Journal of Sleep Research | 2013
Matt T. Bianchi; Kathryn L. Williams; Scott M. McKinney; Jeffrey M. Ellenbogen
The diagnosis and management of insomnia relies primarily on clinical history. However, patient self‐report of sleep–wake times may not agree with objective measurements. We hypothesized that those with shallow or fragmented sleep would under‐report sleep quantity, and that this might account for some of the mismatch. We compared objective and subjective sleep–wake times for 277 patients who underwent diagnostic polysomnography.
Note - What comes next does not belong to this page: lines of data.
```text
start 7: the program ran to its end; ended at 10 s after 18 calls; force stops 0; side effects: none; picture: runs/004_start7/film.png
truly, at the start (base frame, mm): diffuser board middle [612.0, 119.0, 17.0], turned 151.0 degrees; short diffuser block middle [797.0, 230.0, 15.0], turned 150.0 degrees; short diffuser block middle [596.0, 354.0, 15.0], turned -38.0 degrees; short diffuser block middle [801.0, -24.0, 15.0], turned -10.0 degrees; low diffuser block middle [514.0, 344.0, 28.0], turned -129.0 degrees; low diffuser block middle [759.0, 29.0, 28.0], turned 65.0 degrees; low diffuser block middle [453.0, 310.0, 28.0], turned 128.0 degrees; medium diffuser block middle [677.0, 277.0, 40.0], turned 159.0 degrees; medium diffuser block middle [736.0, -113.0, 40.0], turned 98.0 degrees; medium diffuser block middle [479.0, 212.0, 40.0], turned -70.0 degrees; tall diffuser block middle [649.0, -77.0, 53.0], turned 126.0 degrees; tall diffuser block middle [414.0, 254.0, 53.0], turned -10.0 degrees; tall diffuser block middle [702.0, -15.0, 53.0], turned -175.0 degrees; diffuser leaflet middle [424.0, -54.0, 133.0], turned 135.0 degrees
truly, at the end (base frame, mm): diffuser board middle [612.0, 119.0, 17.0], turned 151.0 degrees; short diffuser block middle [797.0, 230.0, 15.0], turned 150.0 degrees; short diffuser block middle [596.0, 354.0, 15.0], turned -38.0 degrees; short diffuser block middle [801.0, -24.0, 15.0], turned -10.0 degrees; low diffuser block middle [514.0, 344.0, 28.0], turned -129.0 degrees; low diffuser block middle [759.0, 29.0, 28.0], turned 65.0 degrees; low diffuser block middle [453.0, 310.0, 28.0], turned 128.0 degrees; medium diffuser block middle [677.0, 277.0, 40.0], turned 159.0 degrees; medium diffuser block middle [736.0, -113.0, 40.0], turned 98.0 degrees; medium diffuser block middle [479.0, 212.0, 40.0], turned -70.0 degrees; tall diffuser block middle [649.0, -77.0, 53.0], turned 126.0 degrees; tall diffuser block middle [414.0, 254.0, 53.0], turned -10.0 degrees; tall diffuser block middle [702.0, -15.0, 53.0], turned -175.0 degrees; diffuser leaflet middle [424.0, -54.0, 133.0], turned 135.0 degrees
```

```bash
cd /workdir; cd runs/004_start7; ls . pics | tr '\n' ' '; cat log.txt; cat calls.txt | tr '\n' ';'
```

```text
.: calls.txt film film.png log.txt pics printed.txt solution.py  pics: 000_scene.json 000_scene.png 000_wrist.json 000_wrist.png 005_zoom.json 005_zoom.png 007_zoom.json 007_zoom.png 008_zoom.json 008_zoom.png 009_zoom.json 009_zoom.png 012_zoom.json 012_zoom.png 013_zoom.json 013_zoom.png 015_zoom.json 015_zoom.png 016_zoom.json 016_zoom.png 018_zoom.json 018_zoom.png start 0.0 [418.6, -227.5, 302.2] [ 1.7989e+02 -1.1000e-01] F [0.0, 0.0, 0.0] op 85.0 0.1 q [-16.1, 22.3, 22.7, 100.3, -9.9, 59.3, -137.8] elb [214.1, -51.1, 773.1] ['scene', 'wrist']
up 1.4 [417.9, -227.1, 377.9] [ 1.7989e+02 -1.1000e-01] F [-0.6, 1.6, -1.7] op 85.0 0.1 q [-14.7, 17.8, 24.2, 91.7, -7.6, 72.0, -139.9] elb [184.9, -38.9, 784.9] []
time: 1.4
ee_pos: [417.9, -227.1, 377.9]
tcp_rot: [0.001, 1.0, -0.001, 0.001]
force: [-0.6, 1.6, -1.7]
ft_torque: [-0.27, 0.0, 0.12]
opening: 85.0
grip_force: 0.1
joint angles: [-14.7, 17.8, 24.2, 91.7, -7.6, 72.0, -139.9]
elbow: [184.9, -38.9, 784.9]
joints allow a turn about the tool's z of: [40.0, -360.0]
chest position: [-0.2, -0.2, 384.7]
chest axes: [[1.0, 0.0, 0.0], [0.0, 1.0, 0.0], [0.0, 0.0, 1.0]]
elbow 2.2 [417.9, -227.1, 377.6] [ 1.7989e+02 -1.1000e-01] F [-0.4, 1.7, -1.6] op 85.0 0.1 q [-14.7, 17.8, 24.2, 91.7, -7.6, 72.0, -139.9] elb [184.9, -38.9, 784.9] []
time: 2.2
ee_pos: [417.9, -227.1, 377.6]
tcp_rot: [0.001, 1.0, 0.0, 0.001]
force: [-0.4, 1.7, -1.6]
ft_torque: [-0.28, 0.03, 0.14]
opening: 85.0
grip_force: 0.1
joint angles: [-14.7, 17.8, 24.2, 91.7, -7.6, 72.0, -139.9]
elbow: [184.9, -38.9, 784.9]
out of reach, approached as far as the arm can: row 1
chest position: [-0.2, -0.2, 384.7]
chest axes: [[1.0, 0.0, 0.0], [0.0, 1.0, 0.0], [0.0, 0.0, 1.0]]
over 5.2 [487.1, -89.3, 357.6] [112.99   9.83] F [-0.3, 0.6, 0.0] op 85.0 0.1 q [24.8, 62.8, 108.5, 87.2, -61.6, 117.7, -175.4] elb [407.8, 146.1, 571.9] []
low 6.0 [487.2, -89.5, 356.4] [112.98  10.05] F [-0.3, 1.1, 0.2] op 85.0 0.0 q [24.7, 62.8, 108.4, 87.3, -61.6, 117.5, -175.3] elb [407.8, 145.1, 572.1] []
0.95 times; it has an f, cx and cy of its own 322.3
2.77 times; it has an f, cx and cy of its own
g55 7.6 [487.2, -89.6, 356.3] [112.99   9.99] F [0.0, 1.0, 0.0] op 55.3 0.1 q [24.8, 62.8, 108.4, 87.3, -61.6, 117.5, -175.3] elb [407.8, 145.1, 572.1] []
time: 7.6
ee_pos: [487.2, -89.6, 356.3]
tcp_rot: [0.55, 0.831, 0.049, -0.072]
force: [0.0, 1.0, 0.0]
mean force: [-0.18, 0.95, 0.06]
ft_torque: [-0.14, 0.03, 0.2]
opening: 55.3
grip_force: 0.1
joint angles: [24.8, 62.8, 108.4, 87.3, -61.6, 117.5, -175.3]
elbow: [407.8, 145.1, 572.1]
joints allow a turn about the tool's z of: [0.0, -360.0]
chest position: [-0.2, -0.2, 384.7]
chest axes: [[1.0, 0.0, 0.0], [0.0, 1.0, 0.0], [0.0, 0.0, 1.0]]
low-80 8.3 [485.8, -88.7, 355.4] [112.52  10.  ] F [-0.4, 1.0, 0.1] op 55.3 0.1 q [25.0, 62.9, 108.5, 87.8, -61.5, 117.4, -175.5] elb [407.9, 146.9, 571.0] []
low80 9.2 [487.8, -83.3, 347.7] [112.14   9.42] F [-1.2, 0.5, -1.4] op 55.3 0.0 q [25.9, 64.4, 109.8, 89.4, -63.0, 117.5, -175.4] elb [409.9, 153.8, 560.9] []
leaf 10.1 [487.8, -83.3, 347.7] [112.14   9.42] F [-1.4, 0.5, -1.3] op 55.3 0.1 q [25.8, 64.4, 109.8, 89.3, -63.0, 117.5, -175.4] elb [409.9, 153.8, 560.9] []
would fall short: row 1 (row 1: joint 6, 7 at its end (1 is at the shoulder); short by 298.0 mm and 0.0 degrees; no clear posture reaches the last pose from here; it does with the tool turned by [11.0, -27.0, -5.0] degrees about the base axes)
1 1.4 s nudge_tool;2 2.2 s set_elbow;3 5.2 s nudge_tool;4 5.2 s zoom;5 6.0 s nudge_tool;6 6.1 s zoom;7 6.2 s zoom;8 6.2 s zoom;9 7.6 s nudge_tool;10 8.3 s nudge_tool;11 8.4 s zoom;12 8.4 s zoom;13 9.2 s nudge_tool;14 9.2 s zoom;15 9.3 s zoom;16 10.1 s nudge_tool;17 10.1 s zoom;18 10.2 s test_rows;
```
The group included those with insomnia symptoms (n = 92), obstructive sleep apnea (n = 66) or both (n = 119). Mismatch of wake duration was context dependent: all three groups overestimated sleep latency but underestimated wakefulness after sleep onset. The insomnia group underestimated total sleep time by a median of 81 min. However, contrary to our hypothesis, measures of fragmentation (N1, arousal index, sleep efficiency, etc.) did not correlate with the subjective sleep duration estimates. To unmask a potential relationship between sleep architecture and subjective duration, we tested three hypotheses: N1 is perceived as wake; sleep bouts under 10 min are perceived as wake; or N1 and N2 are perceived in a weighted fashion. None of these hypotheses exposed a match between subjective and objective sleep duration. We show only modest performance of a Naïve Bayes Classifier algorithm for predicting mismatch using clinical and polysomnographic variables. Subjective–objective mismatch is common in patients reporting insomnia symptoms. We conclude that mismatch was not attributable to commonly measured polysomnographic measures of fragmentation. Further insight is needed into the complex relationships between subjective perception of sleep and conventional, objective measurements.